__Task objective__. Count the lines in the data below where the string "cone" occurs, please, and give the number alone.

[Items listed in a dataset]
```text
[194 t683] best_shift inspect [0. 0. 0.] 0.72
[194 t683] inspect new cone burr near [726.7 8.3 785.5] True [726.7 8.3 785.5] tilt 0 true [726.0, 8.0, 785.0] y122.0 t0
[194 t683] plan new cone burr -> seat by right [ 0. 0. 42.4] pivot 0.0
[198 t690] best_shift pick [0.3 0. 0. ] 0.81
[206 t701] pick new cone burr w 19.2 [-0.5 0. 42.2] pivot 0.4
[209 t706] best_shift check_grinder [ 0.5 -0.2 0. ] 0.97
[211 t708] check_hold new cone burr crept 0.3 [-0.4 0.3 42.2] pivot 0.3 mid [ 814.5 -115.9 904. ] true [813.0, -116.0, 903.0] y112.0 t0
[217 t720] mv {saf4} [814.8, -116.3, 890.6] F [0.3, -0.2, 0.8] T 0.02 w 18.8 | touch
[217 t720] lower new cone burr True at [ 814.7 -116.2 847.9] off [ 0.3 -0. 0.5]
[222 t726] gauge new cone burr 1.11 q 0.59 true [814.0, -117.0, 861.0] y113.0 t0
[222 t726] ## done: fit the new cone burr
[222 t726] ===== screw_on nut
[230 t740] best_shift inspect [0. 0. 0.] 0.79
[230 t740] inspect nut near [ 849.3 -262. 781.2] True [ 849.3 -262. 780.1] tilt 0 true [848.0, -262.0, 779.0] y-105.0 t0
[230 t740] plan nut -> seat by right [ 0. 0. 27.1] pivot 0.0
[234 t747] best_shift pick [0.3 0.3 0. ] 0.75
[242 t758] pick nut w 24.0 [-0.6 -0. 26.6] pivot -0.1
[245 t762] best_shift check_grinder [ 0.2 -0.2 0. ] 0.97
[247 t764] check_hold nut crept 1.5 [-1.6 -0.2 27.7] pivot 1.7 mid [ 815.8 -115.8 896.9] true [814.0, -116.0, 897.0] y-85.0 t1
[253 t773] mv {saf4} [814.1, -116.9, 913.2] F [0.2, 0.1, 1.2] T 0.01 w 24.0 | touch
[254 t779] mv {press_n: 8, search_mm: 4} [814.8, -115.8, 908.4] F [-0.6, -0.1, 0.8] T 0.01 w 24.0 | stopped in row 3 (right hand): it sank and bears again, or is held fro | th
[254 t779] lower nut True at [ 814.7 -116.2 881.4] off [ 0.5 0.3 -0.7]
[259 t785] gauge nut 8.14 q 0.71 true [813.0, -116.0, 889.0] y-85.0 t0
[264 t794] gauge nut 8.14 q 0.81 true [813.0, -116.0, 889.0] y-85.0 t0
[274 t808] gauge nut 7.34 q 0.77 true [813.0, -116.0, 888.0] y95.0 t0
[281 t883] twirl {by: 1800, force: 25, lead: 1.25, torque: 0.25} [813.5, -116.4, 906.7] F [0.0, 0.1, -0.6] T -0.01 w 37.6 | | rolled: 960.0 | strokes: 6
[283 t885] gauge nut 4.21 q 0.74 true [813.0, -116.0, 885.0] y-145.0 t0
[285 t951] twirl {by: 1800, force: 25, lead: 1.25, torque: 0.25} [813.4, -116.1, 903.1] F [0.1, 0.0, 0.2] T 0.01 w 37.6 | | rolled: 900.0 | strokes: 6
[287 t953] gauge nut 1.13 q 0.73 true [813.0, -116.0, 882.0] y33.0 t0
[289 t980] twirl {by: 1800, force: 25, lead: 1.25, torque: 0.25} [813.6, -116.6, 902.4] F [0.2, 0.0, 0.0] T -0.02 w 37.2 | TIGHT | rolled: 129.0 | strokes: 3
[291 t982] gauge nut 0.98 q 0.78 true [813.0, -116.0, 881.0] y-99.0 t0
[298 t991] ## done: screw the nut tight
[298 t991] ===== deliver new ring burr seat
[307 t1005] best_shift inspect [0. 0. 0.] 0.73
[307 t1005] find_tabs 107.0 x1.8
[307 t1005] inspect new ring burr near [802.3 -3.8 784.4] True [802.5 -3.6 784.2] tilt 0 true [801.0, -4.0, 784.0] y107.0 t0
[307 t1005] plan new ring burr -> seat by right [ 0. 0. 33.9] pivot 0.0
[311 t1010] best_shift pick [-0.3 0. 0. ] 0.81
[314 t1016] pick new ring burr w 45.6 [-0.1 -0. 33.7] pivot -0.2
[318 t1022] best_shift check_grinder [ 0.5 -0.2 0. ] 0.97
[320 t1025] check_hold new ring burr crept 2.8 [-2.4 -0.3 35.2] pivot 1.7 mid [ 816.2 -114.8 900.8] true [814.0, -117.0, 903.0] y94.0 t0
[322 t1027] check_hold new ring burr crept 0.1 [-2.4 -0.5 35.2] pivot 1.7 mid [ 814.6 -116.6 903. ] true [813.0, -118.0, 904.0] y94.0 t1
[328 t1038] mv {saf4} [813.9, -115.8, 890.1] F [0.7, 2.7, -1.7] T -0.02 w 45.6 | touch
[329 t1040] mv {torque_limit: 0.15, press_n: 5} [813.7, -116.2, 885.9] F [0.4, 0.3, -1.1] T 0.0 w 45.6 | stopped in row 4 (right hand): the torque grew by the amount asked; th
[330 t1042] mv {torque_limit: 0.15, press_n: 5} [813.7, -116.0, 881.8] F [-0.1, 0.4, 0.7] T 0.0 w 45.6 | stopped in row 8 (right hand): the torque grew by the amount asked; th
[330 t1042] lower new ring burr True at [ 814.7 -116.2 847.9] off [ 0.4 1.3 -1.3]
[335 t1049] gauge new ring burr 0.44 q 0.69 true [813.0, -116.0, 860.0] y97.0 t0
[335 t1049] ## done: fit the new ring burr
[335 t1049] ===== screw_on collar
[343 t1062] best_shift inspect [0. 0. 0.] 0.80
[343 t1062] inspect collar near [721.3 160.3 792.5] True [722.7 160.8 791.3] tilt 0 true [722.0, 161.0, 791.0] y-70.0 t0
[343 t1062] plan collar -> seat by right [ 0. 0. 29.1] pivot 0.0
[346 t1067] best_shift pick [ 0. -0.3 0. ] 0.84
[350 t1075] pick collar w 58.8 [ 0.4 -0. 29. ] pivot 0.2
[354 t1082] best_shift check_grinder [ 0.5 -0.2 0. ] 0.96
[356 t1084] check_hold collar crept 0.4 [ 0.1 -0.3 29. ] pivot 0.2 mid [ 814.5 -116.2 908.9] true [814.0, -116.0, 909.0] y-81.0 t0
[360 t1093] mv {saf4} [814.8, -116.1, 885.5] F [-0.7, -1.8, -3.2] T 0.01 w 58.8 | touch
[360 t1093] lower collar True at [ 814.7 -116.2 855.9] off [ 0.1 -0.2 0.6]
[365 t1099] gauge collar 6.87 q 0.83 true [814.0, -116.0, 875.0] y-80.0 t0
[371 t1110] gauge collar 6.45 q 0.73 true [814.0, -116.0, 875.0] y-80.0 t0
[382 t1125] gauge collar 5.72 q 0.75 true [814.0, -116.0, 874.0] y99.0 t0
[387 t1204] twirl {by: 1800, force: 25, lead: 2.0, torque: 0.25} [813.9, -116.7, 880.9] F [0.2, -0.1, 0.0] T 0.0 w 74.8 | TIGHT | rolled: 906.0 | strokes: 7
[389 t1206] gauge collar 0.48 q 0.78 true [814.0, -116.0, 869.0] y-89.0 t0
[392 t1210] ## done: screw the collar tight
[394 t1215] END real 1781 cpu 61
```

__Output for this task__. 7